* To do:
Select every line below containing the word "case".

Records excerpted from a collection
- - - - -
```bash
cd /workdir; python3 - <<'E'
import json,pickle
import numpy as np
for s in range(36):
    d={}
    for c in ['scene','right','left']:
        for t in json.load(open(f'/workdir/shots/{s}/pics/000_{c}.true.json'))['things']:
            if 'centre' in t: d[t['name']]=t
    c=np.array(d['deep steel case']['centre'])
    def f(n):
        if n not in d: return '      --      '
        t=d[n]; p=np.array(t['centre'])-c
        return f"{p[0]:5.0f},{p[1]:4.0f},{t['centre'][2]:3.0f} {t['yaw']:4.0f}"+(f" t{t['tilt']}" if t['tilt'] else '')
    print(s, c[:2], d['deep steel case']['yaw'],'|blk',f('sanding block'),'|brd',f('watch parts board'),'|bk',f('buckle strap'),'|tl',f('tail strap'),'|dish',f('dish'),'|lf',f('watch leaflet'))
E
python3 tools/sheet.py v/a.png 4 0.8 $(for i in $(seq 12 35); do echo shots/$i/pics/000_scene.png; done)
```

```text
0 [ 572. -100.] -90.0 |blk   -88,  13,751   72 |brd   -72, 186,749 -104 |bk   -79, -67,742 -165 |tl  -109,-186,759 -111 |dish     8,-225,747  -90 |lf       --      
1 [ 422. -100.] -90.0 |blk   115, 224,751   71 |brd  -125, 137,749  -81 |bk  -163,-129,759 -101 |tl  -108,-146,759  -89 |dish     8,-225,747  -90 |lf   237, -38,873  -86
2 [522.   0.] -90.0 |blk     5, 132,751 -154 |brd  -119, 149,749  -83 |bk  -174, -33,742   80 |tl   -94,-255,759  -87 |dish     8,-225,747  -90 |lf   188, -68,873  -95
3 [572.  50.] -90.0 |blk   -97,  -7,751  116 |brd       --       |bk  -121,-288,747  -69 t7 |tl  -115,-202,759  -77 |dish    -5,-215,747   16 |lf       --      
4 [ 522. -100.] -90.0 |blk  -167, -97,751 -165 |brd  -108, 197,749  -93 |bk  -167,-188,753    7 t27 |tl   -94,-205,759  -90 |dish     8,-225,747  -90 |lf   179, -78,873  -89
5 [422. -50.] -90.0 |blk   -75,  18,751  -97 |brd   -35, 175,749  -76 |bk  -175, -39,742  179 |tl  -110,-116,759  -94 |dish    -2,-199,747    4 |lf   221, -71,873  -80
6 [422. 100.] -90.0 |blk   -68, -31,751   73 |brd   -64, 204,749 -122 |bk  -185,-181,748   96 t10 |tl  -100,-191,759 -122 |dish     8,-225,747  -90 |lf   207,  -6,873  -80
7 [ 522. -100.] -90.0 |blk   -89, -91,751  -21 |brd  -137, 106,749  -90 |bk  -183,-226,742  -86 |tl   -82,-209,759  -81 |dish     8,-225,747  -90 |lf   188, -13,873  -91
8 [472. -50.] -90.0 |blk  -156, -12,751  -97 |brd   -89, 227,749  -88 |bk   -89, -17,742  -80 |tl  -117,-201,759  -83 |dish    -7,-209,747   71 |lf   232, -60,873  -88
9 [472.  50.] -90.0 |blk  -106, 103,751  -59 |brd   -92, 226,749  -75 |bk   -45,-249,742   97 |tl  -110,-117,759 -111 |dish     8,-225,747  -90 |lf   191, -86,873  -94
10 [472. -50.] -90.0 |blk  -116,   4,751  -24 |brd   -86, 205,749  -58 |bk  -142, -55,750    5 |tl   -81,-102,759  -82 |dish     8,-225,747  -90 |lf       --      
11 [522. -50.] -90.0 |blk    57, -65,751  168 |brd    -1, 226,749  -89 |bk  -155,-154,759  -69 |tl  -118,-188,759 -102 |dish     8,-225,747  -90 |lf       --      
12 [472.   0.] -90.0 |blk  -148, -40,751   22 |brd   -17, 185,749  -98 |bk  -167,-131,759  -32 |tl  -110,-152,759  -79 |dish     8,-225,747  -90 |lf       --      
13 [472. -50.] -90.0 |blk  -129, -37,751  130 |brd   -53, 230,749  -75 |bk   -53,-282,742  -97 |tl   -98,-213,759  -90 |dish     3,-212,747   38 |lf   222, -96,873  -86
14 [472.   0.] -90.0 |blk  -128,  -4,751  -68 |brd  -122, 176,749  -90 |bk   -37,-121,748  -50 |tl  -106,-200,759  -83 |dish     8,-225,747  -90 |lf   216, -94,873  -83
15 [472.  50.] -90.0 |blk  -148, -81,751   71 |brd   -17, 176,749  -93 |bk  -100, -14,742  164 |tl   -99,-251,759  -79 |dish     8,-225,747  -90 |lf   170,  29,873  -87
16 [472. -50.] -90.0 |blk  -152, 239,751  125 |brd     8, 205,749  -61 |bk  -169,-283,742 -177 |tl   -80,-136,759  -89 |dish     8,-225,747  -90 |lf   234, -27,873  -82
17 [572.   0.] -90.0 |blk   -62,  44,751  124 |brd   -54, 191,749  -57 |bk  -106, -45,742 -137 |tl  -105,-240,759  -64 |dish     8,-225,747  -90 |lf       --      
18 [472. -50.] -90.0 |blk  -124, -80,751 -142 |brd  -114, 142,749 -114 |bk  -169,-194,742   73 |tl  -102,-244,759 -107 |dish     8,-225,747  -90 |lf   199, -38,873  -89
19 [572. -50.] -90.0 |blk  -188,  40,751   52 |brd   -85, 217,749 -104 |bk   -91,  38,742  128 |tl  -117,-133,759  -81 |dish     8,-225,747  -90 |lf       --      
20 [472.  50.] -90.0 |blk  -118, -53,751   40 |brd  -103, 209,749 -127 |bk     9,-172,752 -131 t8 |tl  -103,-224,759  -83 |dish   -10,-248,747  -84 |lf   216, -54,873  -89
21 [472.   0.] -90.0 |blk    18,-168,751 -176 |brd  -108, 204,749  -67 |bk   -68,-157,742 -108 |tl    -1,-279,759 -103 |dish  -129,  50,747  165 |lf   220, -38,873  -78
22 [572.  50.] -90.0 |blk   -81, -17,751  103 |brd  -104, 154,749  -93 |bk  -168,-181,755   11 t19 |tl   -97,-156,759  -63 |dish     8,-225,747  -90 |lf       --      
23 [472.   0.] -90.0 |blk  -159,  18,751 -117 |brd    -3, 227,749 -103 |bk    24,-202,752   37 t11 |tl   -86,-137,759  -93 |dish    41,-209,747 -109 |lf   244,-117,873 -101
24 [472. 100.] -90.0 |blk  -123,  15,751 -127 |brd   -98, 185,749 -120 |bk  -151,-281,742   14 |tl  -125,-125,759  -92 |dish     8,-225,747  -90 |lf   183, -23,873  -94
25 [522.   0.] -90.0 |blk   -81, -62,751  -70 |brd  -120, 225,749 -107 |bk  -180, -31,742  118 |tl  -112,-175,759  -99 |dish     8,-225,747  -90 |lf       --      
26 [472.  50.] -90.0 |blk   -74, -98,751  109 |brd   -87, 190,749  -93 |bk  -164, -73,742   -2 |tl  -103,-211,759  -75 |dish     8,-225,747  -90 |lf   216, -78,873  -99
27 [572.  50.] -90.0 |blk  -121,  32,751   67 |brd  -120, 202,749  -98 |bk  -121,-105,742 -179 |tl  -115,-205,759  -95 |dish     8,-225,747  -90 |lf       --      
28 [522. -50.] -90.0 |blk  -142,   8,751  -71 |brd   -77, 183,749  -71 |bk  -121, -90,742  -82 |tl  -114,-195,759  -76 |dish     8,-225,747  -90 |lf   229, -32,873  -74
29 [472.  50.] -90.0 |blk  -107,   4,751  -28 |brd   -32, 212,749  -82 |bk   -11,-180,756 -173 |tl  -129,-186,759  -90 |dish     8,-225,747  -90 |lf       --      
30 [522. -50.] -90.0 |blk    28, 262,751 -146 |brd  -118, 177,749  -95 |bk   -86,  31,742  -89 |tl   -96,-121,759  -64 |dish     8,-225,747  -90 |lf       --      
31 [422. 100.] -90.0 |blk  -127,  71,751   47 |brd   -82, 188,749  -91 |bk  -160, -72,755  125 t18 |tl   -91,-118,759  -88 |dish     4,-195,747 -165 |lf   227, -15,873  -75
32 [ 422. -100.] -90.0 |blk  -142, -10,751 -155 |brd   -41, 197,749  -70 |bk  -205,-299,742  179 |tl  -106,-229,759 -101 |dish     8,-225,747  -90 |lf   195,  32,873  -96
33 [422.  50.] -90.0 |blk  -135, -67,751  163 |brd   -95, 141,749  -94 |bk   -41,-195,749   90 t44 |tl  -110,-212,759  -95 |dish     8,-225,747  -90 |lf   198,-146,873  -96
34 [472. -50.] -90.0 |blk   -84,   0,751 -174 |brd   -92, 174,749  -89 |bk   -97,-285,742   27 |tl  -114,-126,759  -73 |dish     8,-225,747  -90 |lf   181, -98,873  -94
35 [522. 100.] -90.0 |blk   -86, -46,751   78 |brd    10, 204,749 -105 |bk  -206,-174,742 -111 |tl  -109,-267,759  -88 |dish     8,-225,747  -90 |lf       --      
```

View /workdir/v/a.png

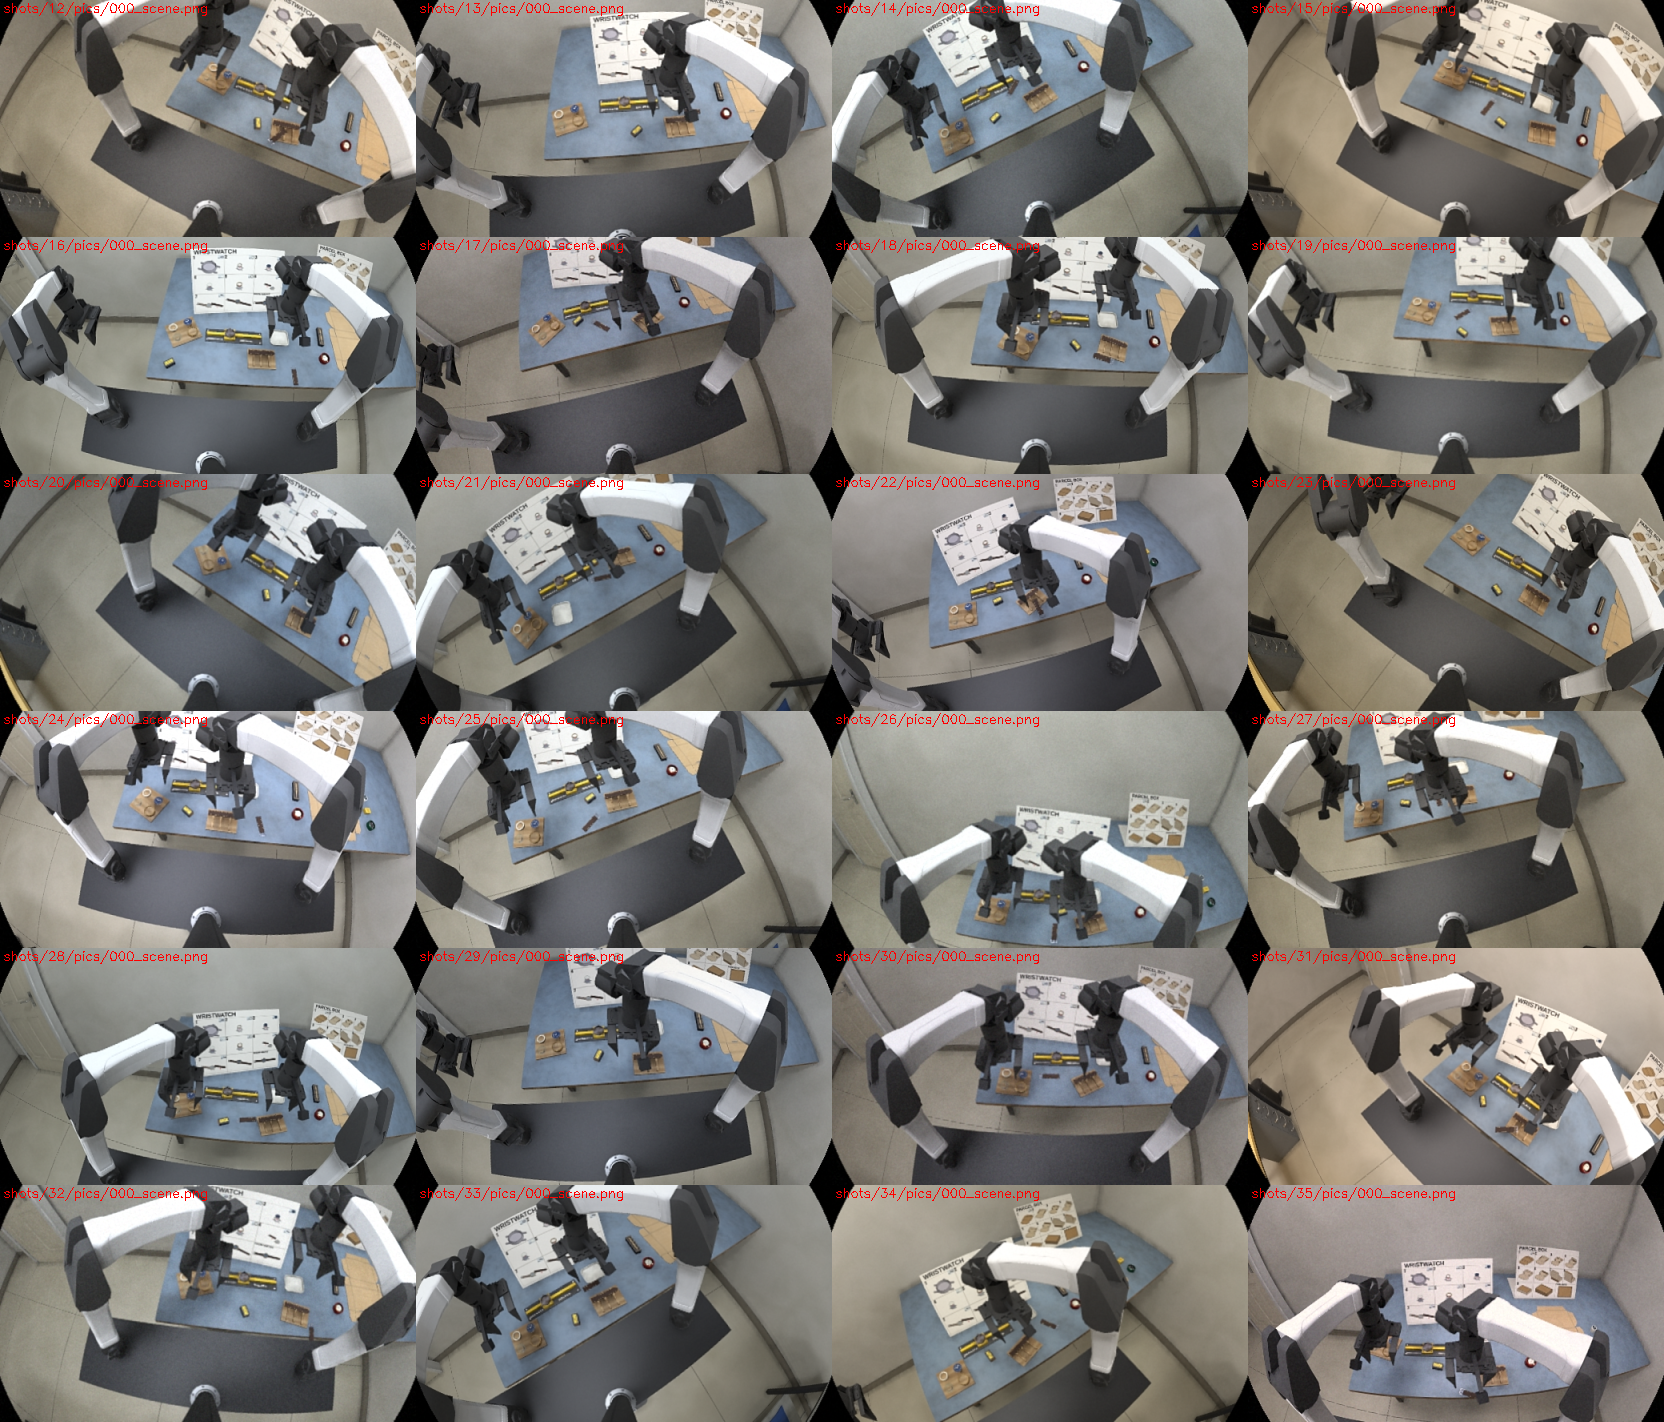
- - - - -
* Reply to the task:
    c=np.array(d['deep steel case']['centre'])
    print(s, c[:2], d['deep steel case']['yaw'],'|blk',f('sanding block'),'|brd',f('watch parts board'),'|bk',f('buckle strap'),'|tl',f('tail strap'),'|dish',f('dish'),'|lf',f('watch leaflet'))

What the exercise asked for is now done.